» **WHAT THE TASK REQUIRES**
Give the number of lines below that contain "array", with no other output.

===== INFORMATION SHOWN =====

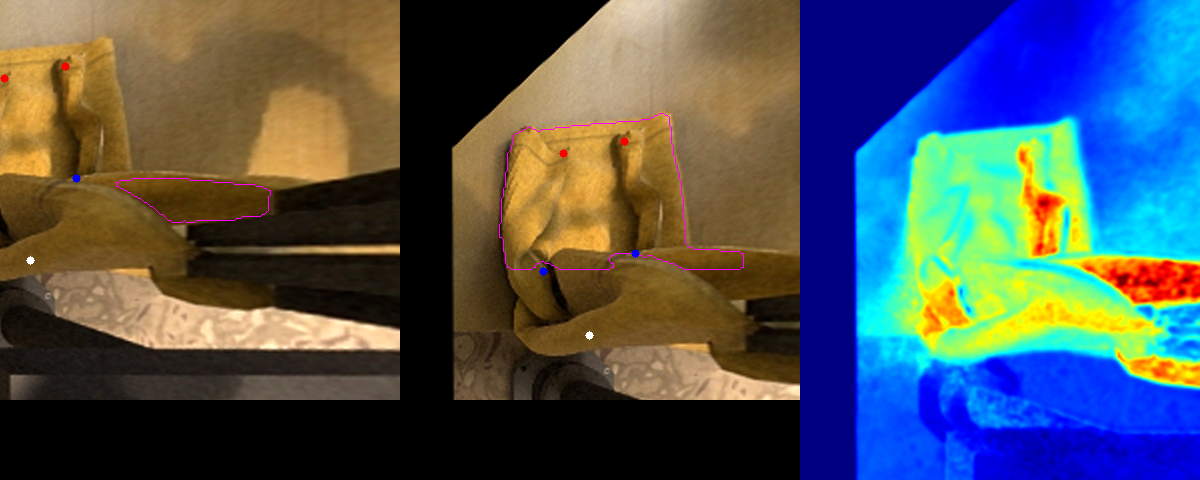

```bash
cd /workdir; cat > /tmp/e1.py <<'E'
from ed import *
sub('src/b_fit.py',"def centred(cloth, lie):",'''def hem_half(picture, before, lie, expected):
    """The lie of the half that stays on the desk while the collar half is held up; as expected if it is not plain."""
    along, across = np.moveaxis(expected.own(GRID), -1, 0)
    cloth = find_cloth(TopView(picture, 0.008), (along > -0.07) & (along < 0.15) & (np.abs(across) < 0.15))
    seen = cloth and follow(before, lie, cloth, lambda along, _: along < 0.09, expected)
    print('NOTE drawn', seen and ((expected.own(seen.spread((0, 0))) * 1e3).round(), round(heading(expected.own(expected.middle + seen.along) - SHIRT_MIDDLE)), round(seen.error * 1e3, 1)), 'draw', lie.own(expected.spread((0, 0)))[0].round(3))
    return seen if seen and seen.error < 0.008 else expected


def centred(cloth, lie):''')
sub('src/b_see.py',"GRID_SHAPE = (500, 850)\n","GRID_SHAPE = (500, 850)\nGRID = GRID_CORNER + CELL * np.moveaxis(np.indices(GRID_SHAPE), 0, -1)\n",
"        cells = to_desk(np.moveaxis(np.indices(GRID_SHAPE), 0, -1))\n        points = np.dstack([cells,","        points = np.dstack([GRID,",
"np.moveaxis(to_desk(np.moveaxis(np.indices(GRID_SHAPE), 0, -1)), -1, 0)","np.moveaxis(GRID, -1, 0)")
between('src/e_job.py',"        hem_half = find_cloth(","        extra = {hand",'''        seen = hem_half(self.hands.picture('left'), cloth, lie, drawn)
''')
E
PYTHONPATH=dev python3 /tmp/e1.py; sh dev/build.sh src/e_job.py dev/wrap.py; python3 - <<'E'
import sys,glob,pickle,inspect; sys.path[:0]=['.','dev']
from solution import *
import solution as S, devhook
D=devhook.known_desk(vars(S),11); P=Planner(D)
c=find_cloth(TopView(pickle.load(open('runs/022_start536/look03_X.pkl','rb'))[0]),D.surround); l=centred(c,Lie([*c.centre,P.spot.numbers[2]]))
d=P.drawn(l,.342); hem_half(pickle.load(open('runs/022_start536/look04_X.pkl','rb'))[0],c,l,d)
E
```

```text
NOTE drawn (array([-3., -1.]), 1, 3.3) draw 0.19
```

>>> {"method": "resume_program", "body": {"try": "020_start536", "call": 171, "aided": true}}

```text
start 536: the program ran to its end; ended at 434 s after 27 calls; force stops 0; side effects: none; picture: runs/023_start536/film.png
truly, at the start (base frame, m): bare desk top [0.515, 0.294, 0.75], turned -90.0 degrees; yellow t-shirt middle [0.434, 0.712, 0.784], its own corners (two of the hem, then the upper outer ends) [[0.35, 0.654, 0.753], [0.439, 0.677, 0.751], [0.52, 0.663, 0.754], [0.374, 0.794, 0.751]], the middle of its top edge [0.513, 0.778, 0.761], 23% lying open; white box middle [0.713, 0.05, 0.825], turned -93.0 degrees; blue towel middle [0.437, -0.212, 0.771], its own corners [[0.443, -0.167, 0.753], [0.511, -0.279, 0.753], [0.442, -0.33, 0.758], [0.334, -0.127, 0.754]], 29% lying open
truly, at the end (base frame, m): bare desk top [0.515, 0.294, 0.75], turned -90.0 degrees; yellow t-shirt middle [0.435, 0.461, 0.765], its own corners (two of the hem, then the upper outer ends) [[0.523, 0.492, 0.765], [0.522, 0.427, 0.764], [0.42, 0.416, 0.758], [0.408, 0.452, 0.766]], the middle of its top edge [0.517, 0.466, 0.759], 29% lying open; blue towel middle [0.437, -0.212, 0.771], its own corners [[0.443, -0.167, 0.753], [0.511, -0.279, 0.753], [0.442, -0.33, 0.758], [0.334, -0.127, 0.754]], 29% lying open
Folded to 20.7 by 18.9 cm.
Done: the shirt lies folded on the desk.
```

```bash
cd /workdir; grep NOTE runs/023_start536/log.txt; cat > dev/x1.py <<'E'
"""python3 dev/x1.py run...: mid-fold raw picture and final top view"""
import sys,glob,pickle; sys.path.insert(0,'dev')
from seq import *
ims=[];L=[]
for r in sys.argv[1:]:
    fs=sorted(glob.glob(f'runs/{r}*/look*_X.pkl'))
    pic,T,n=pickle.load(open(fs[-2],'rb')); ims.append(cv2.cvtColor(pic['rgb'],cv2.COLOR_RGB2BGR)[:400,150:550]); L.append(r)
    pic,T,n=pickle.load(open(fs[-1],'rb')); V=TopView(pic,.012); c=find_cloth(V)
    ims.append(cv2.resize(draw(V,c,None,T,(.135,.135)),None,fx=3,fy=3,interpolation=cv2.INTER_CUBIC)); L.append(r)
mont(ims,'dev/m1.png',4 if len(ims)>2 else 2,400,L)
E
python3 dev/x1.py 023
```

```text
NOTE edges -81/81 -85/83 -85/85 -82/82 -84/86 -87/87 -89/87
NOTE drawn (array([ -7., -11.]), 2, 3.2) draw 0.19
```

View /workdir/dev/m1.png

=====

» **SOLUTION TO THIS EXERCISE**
2